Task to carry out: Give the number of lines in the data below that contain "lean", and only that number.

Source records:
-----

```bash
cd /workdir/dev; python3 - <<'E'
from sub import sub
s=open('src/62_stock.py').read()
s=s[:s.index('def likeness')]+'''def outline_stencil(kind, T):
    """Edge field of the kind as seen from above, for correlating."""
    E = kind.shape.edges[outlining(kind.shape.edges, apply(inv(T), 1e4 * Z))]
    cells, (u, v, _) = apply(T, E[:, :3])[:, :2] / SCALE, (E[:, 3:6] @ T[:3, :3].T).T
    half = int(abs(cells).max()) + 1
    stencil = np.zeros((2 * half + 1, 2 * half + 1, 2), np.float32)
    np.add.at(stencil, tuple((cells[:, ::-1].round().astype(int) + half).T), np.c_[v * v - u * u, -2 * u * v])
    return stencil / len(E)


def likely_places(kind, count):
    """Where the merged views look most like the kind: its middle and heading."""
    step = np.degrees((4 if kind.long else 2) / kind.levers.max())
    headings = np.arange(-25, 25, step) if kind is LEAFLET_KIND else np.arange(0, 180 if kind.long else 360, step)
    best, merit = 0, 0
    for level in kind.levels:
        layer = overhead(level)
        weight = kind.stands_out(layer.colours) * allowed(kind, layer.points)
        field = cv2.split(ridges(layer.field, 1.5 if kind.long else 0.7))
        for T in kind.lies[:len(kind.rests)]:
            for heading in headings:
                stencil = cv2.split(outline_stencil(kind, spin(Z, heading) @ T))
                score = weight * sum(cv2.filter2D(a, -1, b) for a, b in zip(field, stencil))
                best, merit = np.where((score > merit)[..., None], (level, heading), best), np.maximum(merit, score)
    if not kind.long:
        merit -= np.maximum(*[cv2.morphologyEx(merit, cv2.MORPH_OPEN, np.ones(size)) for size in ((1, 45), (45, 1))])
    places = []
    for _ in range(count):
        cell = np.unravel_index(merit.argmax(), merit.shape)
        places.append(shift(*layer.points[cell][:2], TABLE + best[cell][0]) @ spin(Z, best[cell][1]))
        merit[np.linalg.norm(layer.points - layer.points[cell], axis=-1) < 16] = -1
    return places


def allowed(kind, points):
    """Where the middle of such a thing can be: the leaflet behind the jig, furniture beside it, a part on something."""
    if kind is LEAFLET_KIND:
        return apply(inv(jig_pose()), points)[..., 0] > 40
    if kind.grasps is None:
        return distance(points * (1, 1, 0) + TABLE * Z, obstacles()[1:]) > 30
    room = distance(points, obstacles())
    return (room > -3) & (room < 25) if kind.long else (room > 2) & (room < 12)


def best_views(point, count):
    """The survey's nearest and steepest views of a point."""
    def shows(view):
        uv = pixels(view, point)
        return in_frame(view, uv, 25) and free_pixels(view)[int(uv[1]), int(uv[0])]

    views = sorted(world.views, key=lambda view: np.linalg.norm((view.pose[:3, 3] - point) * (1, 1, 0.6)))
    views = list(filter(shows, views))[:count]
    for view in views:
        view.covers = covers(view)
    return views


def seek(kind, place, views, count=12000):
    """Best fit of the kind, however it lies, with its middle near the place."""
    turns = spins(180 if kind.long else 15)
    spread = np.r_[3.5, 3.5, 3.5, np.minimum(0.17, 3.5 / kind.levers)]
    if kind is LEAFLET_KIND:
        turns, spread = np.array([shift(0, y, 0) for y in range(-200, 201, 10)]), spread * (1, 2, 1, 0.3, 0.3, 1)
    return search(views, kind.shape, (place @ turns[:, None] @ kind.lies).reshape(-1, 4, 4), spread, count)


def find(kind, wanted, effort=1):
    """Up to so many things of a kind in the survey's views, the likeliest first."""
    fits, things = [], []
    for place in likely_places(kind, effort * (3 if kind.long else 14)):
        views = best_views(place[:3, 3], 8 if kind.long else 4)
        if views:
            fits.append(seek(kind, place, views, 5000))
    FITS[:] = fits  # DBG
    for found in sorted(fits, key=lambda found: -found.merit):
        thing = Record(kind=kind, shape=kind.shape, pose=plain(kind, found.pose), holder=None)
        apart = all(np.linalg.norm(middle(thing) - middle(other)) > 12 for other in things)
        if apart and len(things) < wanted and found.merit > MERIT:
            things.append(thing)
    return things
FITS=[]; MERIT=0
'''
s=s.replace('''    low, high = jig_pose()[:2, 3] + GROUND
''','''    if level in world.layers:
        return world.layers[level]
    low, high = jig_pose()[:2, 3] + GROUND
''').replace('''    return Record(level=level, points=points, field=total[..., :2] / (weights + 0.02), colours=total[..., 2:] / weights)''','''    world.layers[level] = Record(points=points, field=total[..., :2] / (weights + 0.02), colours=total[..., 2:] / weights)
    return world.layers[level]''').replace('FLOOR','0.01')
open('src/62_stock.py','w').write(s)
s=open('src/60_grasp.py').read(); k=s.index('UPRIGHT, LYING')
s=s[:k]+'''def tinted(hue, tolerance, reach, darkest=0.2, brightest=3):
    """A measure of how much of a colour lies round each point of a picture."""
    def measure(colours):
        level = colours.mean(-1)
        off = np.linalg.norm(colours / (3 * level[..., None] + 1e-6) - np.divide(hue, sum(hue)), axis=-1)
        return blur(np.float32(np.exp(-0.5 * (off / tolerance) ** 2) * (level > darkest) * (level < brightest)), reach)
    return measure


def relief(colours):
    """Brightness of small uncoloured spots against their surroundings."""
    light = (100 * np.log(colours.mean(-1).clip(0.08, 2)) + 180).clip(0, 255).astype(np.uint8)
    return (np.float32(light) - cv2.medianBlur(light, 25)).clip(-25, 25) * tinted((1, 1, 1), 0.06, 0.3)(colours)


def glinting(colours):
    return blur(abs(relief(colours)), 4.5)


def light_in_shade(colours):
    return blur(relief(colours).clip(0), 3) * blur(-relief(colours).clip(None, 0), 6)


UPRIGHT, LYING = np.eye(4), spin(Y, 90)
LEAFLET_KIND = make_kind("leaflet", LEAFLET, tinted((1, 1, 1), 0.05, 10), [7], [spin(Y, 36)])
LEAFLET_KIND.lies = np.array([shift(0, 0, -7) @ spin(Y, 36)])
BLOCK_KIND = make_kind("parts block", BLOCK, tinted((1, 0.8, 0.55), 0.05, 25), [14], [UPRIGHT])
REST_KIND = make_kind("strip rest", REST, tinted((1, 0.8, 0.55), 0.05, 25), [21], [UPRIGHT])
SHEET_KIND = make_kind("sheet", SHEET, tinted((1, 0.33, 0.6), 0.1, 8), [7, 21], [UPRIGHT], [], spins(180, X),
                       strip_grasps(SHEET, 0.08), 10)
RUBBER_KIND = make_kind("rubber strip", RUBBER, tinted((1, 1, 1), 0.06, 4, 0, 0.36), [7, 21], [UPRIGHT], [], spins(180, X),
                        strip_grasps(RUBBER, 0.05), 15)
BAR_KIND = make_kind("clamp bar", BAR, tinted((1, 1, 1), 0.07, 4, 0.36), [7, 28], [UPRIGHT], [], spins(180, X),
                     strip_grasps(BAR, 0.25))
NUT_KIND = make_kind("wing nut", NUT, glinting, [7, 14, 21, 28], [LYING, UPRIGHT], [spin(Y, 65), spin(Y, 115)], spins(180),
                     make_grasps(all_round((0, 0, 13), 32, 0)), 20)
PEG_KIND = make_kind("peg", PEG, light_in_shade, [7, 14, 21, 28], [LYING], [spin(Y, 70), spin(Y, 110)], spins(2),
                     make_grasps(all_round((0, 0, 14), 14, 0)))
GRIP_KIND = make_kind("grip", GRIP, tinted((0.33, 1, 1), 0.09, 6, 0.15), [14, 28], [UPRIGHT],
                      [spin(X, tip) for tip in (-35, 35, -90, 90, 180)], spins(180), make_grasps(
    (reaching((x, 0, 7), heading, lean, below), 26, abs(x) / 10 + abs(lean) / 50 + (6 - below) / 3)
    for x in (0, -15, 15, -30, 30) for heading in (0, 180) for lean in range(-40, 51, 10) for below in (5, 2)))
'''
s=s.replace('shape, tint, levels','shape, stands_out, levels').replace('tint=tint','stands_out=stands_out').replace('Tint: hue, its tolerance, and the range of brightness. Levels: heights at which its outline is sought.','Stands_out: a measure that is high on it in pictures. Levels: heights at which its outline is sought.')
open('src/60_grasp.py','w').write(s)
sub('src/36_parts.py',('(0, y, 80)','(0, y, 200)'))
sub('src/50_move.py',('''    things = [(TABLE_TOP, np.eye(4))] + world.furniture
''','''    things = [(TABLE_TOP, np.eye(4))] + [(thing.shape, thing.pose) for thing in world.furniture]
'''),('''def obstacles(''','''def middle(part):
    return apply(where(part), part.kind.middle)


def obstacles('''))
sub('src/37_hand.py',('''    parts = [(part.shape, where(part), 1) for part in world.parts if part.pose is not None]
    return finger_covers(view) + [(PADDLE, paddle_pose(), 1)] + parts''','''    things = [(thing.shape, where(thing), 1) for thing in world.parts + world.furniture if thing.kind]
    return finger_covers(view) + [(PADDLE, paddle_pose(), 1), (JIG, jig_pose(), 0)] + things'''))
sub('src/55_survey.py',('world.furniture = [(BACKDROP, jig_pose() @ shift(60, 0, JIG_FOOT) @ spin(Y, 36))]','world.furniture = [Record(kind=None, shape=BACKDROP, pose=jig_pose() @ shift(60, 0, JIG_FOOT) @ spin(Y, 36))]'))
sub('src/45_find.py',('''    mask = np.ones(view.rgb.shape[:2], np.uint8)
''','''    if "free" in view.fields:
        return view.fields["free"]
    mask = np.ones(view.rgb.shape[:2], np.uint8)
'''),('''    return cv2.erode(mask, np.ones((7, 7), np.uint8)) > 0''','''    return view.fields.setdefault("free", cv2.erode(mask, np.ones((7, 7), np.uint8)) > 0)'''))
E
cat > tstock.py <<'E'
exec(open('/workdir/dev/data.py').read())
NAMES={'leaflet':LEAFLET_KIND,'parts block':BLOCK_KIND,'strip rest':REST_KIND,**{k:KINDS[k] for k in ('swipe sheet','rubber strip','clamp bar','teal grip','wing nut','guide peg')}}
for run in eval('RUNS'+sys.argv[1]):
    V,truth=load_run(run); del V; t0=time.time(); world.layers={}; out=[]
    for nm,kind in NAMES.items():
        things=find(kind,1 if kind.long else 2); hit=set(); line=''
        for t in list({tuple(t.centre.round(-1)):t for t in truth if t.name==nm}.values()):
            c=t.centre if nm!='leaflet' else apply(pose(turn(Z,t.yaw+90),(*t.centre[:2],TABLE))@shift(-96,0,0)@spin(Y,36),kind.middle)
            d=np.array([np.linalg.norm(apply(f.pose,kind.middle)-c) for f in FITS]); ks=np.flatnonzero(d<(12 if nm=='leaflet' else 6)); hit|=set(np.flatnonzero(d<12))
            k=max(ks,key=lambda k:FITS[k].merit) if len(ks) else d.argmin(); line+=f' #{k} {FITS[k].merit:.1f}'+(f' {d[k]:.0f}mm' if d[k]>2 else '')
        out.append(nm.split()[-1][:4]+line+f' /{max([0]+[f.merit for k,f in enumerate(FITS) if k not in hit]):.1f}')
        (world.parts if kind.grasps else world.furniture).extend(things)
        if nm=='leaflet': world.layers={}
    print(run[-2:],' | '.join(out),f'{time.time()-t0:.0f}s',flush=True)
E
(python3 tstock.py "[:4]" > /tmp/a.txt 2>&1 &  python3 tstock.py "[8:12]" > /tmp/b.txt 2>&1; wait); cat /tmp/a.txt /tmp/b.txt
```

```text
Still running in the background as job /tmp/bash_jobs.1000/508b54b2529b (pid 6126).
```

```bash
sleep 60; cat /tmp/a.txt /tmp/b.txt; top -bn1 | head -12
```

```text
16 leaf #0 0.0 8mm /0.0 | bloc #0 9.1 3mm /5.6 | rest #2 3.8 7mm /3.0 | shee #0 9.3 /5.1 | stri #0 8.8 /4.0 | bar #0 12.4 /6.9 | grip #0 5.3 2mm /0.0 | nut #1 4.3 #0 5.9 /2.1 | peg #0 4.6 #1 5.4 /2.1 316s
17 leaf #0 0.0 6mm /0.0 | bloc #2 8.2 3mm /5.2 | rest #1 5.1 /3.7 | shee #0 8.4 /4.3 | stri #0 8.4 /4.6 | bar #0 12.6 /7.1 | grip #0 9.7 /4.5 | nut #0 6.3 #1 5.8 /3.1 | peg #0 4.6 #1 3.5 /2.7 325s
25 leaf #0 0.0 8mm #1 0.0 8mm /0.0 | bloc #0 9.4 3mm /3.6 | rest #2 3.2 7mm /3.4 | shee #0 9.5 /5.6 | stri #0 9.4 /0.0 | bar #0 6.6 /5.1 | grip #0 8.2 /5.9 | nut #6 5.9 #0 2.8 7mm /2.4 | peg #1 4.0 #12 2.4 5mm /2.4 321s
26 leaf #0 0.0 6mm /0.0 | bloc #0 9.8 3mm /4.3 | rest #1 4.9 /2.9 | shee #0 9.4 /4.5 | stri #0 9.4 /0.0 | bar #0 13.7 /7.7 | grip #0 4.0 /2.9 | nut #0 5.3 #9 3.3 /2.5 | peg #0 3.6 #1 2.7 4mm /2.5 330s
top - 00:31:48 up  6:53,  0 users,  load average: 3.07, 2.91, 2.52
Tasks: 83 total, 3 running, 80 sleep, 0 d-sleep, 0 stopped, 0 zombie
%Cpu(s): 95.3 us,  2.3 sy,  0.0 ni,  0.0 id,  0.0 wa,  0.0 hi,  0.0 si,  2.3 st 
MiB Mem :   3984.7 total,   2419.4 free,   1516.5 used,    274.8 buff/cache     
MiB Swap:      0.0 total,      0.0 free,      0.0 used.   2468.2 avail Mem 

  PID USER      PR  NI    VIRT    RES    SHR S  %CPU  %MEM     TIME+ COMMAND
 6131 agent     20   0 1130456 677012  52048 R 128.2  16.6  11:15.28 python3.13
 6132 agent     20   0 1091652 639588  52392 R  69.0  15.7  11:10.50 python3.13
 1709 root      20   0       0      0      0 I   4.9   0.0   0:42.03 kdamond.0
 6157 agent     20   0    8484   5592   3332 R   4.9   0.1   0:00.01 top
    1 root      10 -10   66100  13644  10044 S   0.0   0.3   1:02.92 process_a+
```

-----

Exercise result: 2